Прорвался женский голос:
— А точно шесть пальцев?
Все обернулись к азовцу. Он клялся, негодовал — пять, с места не сойти, пять! Забыли про монашка. Тот повысил голос — и нараспев, по-церковному:
— Горе тем, кто поклоняется зверю и образу его! Тот будет пить вино ярости божьей и мучиться в огне и в сере. В озере пылающем утопнет, сгинет...
Испугались, притихли.
— Святой Иоанн живописует наглядно, чтобы пробудить вас... Чтобы слепые прозрели... Зверю поклоняемся, зверю — воистину речёт святой. Он вот где, — и толкователь с размаху стукнул себя под левую ключицу. — Злато чтим... Разве велел Христос? Пётр Алексеич, многая лета ему, завет спасителя исполняет, ходит как простой матрос, пуговицы медные. Ругаем его, а ему помочь надо.
Помочь, сокрушив зверя в себе. Не ходить в церкви, не признавать икон, златом облачённых пастырей. Царю одному не справиться. На злых, на жадных, на лихоимцев ропщем, а сами-то? Молим всевышнего избавить нас, а достойны ли? Очистимся, вернёмся к вере первых христиан — тогда лишь спасёмся.
Никодим глядел на монашка с обожанием. Верно, ох до чего же верно! Гнусно живём, лаемся, грызёмся. Всё совпадало с собственными мыслями азовца. Апокалипсис теперь ясен. Зверь давно совращает души, соблазняя богатством. Озёра пламенеющие, тучи всепожирающей саранчи, ядовитая сера из пасти чудовища — казни эти не в будущем, совершаются сегодня. Разуметь надо иносказательно. То мученья, которые терпит народ.

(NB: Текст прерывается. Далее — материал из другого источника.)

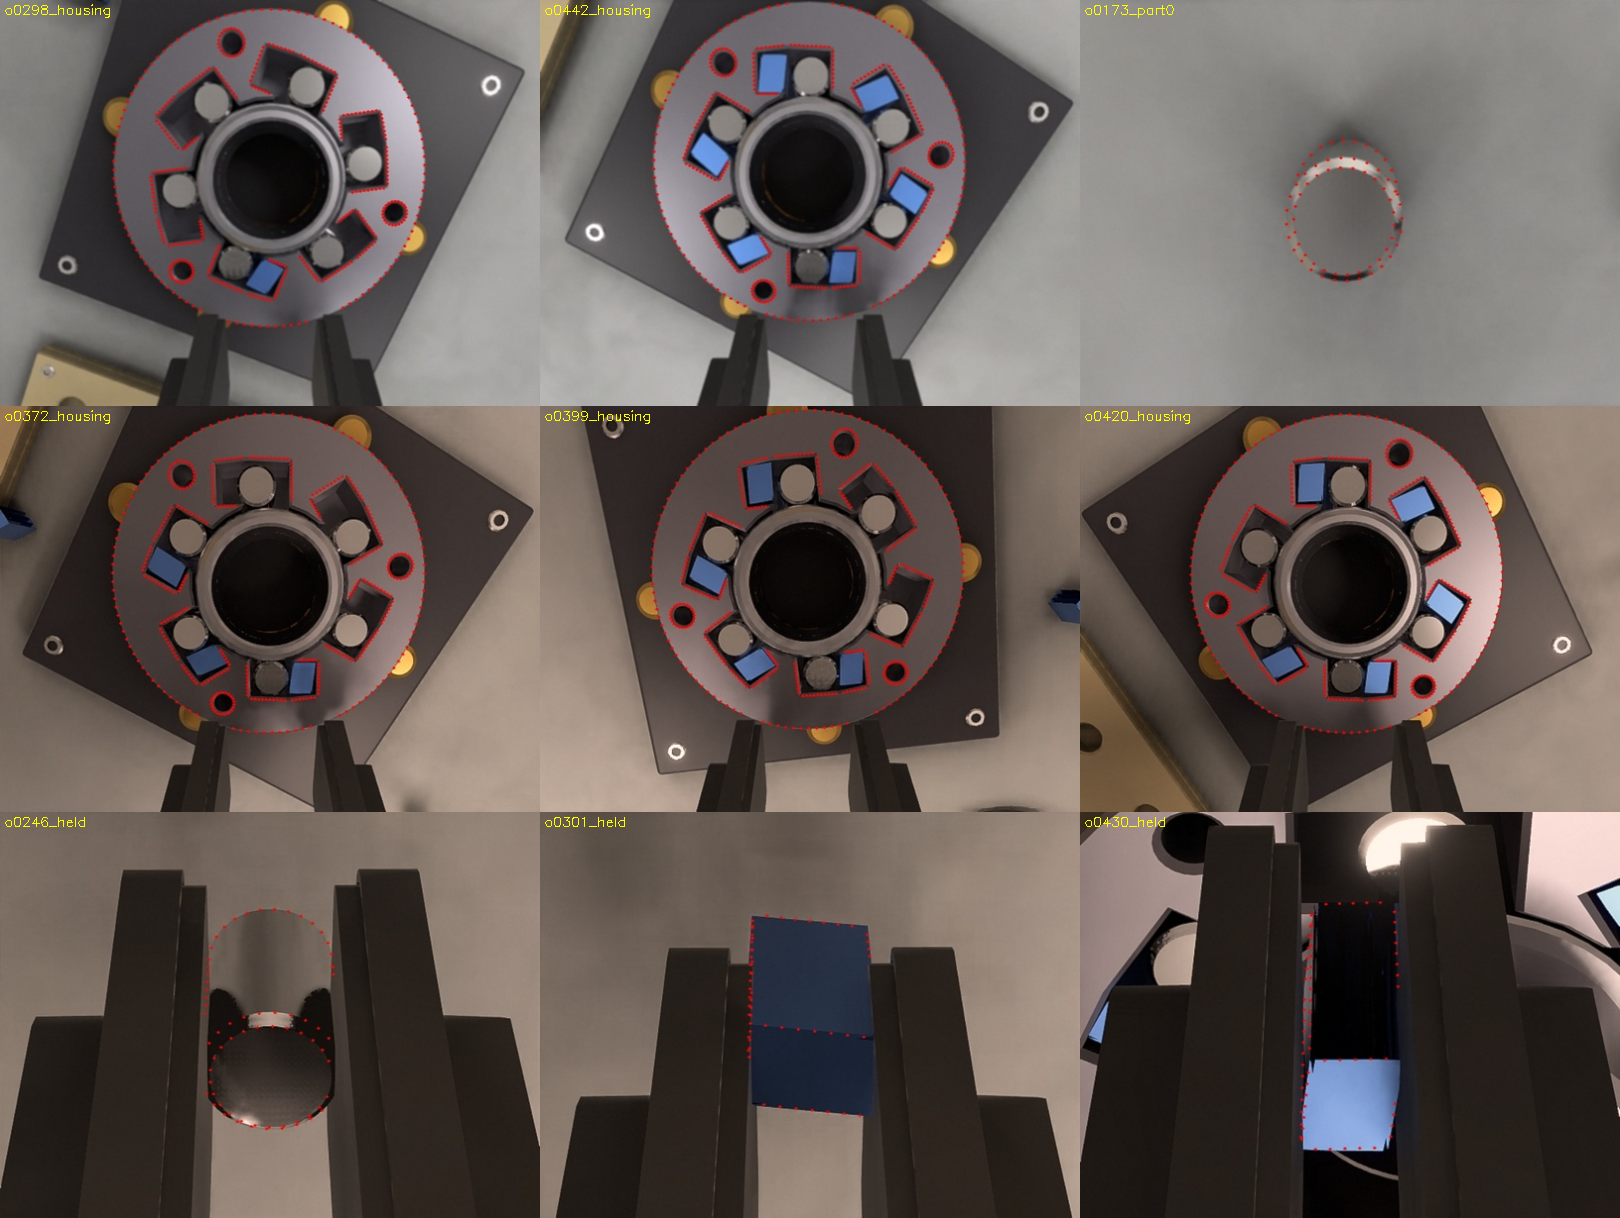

А что, если бог останется глух? Отрёкся он от созданья своего — человека, впавшего в грех... Вспомнились советы московского семинариста: на себя уповай, сам на земле хозяин! Задал томящий вопрос монашку.
— Милый! — воскликнул тот жалостливо. — Горе нам тогда, пусто на небеси. Нет его тогда. А зачем же сына своего, искупителя, обрёк на казнь? Значит, надеется...
Вон как обернул? Сомневаться в бытии божьем Никодим не смеет, за мудрость поблагодарил.
Ночь незаметно пролетела — горланили, чуть не передрались. Игнат, проникшись новым ученьем, снял икону богоматери, закинул на полати. Гром не грянул, ни малейшего не было знаменья. Азовец рассказывал про царя. Не вышел утром на тропу — разламывалась башка от бессонницы, от броженья в уме.
Неделю провёл он с Тимошей — так зовут монашка — под ласковым кровом Игната. И дольше впивал бы мудрость, да стало опасно — деревня всполошилась. Азовец пустился в путь, переваривая услышанное, готовый убеждать невежд, сеять истину. Попадаются ему раскольники крайнего толка — тоже восстали против икон и священства, против обрядов. Тянули в бега, в трущобы, скрыться от мира, заражённого дыханьем антихриста. Нет, эти не товарищи. Бегство — трусость. С боями словесными продвигается азовец к Питеру.
— Царь проклят, говоришь? Полно вздор болтать! Дал бы бог ему шведа побить, кабы проклят был?
Хулу на государя обрывает. Грабят, истязают нечестивые его слуги. Да ведь не царя почитают они на самом-то деле, а кумира златого. О своём лишь прибытке радеют, к слезам бедняков равнодушны. Перед Ладогой, в лесах, открылось Никодиму зрелище, глубоко запавшее в память: десятки братских могил, убогие кресты — обрубки берёзы, сколоченные наспех. Дознался азовец — шестьсот человек полегло. Валили корабельные сосны, да яастигла зима, а одежды тёплой из Питера не привезли. Помёрзли людишки... Кто-то, поди, нажился на том, пировал сладко.
Идёт в Питер, к великому государю, солдат его, в вере своей укрепившийся.